Each component is preceeded by an icon depicting its type (see Filter view on box in left menu for legend) and its Interpro accession number. At the left you see accession numbers/links to the member database the component comes from. Click the accession of the member database to go to the corresponding record in that database.

Interpro contains a lot additional info:

  • The menu at the left contains links to more information about the domain: other proteins containing the domain, which species contain proteins that possess the domain, in which pathways are these proteins involved...
  • The menu at the right contains links to the records of the domain in the member databases.

Often, people want to search Interpro with a batch of sequences e.g. to analyse whole proteomes. There are two ways in which it is possible to do this:


Pfam

Pfam provides high quality HMMs for all protein domains it contains. It builds it HMMs based on experimental evidence: proteins that are proven to have the same function. The HMMs can be downloaded and are the ideal starting point to search for more distant family members using HMMER. Remember HMMER is very picky about the format of the HMMs. Fortunately, Pfam offers HMMs in Stockholm format, the only format that is accepted by HMMER.

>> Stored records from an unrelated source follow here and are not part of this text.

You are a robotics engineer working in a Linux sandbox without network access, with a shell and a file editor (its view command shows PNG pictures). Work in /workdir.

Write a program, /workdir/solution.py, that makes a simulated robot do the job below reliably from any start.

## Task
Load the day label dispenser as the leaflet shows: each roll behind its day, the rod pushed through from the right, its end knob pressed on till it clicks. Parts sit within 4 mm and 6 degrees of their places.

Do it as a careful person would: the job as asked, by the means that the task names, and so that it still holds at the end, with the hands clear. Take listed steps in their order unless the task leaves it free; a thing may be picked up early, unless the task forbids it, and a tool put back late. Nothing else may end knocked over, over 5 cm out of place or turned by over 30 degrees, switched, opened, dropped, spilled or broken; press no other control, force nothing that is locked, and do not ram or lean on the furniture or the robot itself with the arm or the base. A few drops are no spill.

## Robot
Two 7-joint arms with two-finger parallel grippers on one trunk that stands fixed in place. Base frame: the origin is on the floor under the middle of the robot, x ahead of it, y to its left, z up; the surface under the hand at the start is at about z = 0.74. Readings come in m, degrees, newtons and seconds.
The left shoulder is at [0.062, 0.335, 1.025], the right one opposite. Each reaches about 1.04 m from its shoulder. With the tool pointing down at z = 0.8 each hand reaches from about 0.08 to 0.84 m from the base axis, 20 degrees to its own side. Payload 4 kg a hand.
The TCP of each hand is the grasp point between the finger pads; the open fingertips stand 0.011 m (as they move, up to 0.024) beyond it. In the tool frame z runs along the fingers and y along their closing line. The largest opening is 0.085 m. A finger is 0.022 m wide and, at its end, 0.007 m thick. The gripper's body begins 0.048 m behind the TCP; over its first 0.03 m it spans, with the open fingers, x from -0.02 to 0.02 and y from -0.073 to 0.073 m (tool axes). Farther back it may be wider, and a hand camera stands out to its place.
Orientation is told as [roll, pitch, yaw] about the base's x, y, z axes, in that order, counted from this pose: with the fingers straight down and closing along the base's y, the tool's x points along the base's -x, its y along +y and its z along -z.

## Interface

PfamScan allows to search a protein sequence for Pfam domains, very similar to InterproScan and ScanProsite.

Pfam itself has also done HMMER searches: as well as the seed alignment from which the family is built, they provide full alignments, generated by searching sequence databases using the family HMM, which is exactly what HMMER does.

You can visualize the Pfam alignment in Ugene via File -> Open (you have to tell him it's Stockholm format) or you can use it as input in HMMER.

Pfam also contains logos of the HMMs.

The combination of Pfam and HMMER is used to annotate proteomes of newly sequenced species. HMMs of Pfam used to find homologs in the proteome of the newly sequenced species using HMMER.